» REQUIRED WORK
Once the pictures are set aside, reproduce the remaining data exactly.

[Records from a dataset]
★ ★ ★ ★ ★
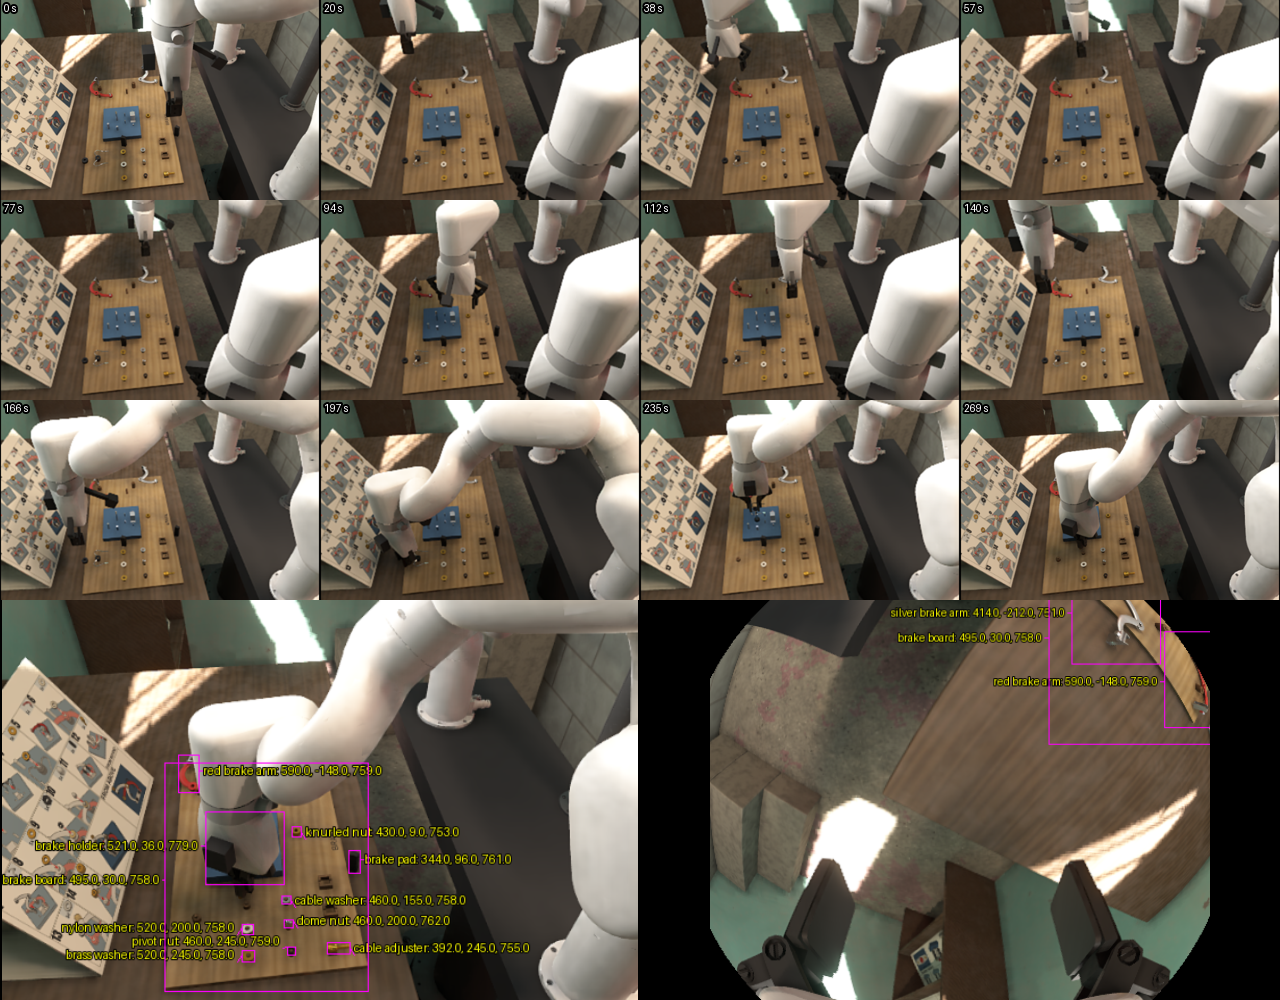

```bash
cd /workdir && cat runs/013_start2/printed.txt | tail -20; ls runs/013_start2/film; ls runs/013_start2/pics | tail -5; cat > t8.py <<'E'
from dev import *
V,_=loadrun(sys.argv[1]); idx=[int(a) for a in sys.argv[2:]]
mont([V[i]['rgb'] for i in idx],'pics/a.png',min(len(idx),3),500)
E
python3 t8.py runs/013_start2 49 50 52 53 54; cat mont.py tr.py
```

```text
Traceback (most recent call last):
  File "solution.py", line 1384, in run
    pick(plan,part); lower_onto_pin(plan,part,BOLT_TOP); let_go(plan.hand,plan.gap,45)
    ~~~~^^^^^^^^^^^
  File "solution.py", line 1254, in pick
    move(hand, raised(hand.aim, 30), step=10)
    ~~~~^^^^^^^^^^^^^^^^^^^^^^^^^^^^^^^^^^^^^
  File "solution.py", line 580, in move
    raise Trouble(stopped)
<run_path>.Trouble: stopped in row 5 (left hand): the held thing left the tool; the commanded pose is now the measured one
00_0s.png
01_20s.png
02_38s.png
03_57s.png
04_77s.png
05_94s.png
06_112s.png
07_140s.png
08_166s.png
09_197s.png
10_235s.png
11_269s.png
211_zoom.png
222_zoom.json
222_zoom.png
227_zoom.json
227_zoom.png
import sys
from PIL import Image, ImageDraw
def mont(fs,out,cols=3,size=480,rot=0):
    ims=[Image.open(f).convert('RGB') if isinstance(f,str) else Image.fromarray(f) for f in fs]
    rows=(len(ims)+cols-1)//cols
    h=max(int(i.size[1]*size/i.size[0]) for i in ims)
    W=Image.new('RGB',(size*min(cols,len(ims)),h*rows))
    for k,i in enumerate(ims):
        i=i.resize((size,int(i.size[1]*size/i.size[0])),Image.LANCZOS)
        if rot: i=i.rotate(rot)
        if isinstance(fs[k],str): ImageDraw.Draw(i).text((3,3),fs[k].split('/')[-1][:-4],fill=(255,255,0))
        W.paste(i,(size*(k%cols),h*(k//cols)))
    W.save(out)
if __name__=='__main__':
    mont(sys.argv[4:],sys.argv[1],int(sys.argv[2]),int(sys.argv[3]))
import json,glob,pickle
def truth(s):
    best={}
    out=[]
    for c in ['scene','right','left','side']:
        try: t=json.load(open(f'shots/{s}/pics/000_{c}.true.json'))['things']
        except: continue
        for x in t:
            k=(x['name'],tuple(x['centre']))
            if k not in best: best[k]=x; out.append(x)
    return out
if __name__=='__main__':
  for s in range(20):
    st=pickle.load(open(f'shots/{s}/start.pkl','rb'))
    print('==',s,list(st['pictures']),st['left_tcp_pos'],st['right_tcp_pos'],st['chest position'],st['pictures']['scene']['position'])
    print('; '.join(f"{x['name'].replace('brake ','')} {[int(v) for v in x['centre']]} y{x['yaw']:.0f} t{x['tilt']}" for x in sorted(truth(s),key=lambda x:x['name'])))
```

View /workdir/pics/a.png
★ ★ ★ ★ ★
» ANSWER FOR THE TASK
```bash
cd /workdir && cat runs/013_start2/printed.txt | tail -20; ls runs/013_start2/film; ls runs/013_start2/pics | tail -5; cat > t8.py <<'E'
from dev import *
V,_=loadrun(sys.argv[1]); idx=[int(a) for a in sys.argv[2:]]
mont([V[i]['rgb'] for i in idx],'pics/a.png',min(len(idx),3),500)
E
python3 t8.py runs/013_start2 49 50 52 53 54; cat mont.py tr.py
```

```text
Traceback (most recent call last):
  File "solution.py", line 1384, in run
    pick(plan,part); lower_onto_pin(plan,part,BOLT_TOP); let_go(plan.hand,plan.gap,45)
    ~~~~^^^^^^^^^^^
  File "solution.py", line 1254, in pick
    move(hand, raised(hand.aim, 30), step=10)
    ~~~~^^^^^^^^^^^^^^^^^^^^^^^^^^^^^^^^^^^^^
  File "solution.py", line 580, in move
    raise Trouble(stopped)
<run_path>.Trouble: stopped in row 5 (left hand): the held thing left the tool; the commanded pose is now the measured one
00_0s.png
01_20s.png
02_38s.png
03_57s.png
04_77s.png
05_94s.png
06_112s.png
07_140s.png
08_166s.png
09_197s.png
10_235s.png
11_269s.png
211_zoom.png
222_zoom.json
222_zoom.png
227_zoom.json
227_zoom.png
import sys
from PIL import Image, ImageDraw
def mont(fs,out,cols=3,size=480,rot=0):
    ims=[Image.open(f).convert('RGB') if isinstance(f,str) else Image.fromarray(f) for f in fs]
    rows=(len(ims)+cols-1)//cols
    h=max(int(i.size[1]*size/i.size[0]) for i in ims)
    W=Image.new('RGB',(size*min(cols,len(ims)),h*rows))
    for k,i in enumerate(ims):
        i=i.resize((size,int(i.size[1]*size/i.size[0])),Image.LANCZOS)
        if rot: i=i.rotate(rot)
        if isinstance(fs[k],str): ImageDraw.Draw(i).text((3,3),fs[k].split('/')[-1][:-4],fill=(255,255,0))
        W.paste(i,(size*(k%cols),h*(k//cols)))
    W.save(out)
if __name__=='__main__':
    mont(sys.argv[4:],sys.argv[1],int(sys.argv[2]),int(sys.argv[3]))
import json,glob,pickle
def truth(s):
    best={}
    out=[]
    for c in ['scene','right','left','side']:
        try: t=json.load(open(f'shots/{s}/pics/000_{c}.true.json'))['things']
        except: continue
        for x in t:
            k=(x['name'],tuple(x['centre']))
            if k not in best: best[k]=x; out.append(x)
    return out
if __name__=='__main__':
  for s in range(20):
    st=pickle.load(open(f'shots/{s}/start.pkl','rb'))
    print('==',s,list(st['pictures']),st['left_tcp_pos'],st['right_tcp_pos'],st['chest position'],st['pictures']['scene']['position'])
    print('; '.join(f"{x['name'].replace('brake ','')} {[int(v) for v in x['centre']]} y{x['yaw']:.0f} t{x['tilt']}" for x in sorted(truth(s),key=lambda x:x['name'])))
```

View /workdir/pics/a.png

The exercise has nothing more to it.